The response of left ventricular function, coronary blood flow, and myocardial lactate metabolism during percutaneous transluminal coronary angioplasty (PTCA) was studied in a series of patients undergoing the procedure. From four to six balloon inflation procedures per patient were performed with an average duration per occlusion of 51 +/- 12 sec (mean +/- SD) and a total occlusion time of 252 +/- 140 sec. Analysis of left ventricular hemodynamics in 19 patients showed that the relaxation parameters, peak negative rate of change in pressure, and early time constants of relaxation, responded earliest to short-term coronary occlusion (peak effect at 17 +/- 7 sec) while other parameters, such as peak pressure, left ventricular end-diastolic pressure, and peak positive rate of change in pressure, responded more gradually, suggesting a progressive depression of myocardial mechanics throughout the procedure. Left ventricular angiograms, available for 14 patients, indicated an early onset of asynchronous relaxation concurrent with the early response in peak negative dP/dt and the time constant of early relaxation. All hemodynamic functions fully recovered within minutes after the end of PTCA. Mean blood flow in the great cardiac vein and proximal coronary sinus and the hyperemic response were measured in 20 patients. Before PTCA mean flow in the great cardiac vein was 69 +/- 17 ml/min and in the coronary sinus it was 129 +/- 34 ml/min. Reactive hyperemia (great cardiac vein) was 55% after the first PTCA and 91% after the third. A more pronounced reaction was observed when the residual functional coronary stenosis was reduced in subsequent dilatations.
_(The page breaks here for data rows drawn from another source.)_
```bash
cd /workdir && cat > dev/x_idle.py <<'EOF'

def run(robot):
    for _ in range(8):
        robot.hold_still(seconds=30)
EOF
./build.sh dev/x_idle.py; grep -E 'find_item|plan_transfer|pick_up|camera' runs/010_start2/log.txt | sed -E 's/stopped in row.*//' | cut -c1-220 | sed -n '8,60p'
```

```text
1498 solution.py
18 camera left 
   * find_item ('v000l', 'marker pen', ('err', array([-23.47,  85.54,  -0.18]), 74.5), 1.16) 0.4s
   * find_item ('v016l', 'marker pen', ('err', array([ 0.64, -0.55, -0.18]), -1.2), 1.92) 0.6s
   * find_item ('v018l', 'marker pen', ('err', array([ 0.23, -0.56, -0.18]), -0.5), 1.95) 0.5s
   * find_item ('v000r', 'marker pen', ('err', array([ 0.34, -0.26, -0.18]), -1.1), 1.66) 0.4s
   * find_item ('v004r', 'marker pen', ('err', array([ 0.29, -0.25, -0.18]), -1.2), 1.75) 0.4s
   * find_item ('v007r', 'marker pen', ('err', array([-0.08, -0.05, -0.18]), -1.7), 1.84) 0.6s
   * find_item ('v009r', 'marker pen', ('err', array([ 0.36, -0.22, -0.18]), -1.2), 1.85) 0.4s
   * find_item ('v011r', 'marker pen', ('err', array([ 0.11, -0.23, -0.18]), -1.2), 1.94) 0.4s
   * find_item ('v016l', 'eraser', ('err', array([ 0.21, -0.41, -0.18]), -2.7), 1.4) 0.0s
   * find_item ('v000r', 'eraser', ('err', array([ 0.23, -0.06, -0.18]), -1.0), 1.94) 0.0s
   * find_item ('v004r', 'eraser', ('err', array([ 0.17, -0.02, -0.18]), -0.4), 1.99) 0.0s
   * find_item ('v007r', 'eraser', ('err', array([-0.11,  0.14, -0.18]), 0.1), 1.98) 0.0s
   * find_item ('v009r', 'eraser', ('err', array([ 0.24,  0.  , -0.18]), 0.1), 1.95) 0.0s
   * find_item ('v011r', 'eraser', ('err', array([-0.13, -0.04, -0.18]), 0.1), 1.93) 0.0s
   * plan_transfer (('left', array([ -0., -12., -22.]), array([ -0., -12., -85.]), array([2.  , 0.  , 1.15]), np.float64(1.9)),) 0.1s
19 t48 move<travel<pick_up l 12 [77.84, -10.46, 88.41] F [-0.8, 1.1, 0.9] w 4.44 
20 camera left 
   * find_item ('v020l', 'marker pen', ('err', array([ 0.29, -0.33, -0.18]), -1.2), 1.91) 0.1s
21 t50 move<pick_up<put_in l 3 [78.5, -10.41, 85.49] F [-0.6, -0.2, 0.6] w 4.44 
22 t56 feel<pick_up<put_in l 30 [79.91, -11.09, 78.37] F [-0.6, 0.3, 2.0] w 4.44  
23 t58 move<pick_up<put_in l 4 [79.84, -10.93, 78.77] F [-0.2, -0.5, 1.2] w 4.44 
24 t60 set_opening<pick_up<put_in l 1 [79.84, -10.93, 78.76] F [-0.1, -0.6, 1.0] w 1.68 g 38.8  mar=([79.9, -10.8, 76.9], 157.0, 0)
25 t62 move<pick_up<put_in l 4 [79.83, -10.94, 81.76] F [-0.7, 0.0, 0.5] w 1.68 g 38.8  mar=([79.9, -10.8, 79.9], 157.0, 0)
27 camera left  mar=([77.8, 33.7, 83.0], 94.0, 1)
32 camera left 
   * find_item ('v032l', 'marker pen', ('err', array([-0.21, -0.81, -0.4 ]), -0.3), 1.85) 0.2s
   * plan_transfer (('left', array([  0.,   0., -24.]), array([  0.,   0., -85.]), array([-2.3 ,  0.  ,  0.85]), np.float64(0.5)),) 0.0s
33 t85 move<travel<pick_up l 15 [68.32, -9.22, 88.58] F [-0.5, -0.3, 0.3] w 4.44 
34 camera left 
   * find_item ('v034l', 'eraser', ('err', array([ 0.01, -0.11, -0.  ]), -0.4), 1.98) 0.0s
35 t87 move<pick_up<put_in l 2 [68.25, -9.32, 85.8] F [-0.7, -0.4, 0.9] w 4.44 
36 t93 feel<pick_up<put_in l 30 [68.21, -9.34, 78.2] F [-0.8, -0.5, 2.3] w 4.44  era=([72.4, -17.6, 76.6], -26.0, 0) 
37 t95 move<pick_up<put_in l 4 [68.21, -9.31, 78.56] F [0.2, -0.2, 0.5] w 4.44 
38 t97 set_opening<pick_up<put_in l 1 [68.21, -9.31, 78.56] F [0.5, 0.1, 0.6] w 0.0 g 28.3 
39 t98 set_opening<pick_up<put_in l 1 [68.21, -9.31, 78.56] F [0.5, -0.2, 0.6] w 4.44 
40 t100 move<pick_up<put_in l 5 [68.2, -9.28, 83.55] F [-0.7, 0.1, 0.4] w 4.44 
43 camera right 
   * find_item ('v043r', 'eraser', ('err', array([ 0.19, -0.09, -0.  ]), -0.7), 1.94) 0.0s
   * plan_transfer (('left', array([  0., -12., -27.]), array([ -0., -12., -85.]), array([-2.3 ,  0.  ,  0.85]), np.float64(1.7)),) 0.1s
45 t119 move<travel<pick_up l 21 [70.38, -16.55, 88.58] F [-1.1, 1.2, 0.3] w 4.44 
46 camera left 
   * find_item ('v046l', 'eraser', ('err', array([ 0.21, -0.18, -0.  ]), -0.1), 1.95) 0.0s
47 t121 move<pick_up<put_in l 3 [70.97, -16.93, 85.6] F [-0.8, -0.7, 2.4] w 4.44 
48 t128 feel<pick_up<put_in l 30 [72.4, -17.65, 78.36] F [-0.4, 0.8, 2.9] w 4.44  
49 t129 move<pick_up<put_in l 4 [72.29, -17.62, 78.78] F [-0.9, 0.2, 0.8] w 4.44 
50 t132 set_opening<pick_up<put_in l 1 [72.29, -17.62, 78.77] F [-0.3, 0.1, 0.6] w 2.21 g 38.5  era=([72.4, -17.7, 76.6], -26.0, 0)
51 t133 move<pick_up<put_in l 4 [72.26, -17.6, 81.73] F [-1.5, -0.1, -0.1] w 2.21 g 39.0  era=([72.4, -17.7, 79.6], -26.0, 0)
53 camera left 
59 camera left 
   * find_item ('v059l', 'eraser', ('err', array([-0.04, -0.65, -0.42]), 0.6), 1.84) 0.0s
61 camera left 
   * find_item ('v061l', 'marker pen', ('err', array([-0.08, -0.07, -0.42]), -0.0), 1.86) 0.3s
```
Arteriovenous lactate difference appeared constant during the first two occlusions (control +0.11 mmol/liter, first PTCA -0.87 mmol/liter, and second PTCA -0.82 mmol/liter) and did not increase during subsequent occlusions. Within minutes after the procedure lactate balance was again positive, demonstrating the reversibility of the metabolic disturbances after repeated ischemia. The results of this study indicate that there is no permanent dysfunction of global or regional myocardial mechanics, myocardial blood flow, or lactate metabolism after PTCA with four to six coronary occlusions of 40 to 60 sec.

摘要

在一系列接受经皮腔内冠状动脉成形术(PTCA)的患者中,研究了该手术过程中左心室功能、冠状动脉血流和心肌乳酸代谢的反应。每位患者进行4至6次球囊扩张操作,每次闭塞的平均持续时间为51±12秒(均值±标准差),总闭塞时间为252±140秒。对19例患者的左心室血流动力学分析表明,舒张参数、压力变化的最大负速率和早期舒张时间常数对短期冠状动脉闭塞反应最早(在17±7秒时达到峰值效应),而其他参数,如峰值压力、左心室舒张末期压力和压力变化的最大正速率,反应则较为缓慢,表明在整个手术过程中心肌力学逐渐受到抑制。14例患者的左心室血管造影显示,早期出现异步舒张,与压力变化最大负速率和早期舒张时间常数的早期反应同时发生。所有血流动力学功能在PTCA结束后数分钟内完全恢复。在20例患者中测量了大心静脉和冠状动脉近端窦的平均血流以及充血反应。PTCA前,大心静脉的平均血流为69±17毫升/分钟,冠状动脉窦为129±34毫升/分钟。第一次PTCA后反应性充血(大心静脉)为55%,第三次后为91%。在随后的扩张中,当残余功能性冠状动脉狭窄减轻时,观察到更明显的反应。在前两次闭塞期间动静脉乳酸差值似乎恒定(对照+0.11毫摩尔/升,第一次PTCA -0.87毫摩尔/升,第二次PTCA -0.82毫摩尔/升),在随后的闭塞期间没有增加。手术后数分钟内乳酸平衡再次变为正值,表明反复缺血后代谢紊乱是可逆的。本研究结果表明,在进行4至6次40至60秒的冠状动脉闭塞的PTCA后,整体或局部心肌力学、心肌血流或乳酸代谢不存在永久性功能障碍。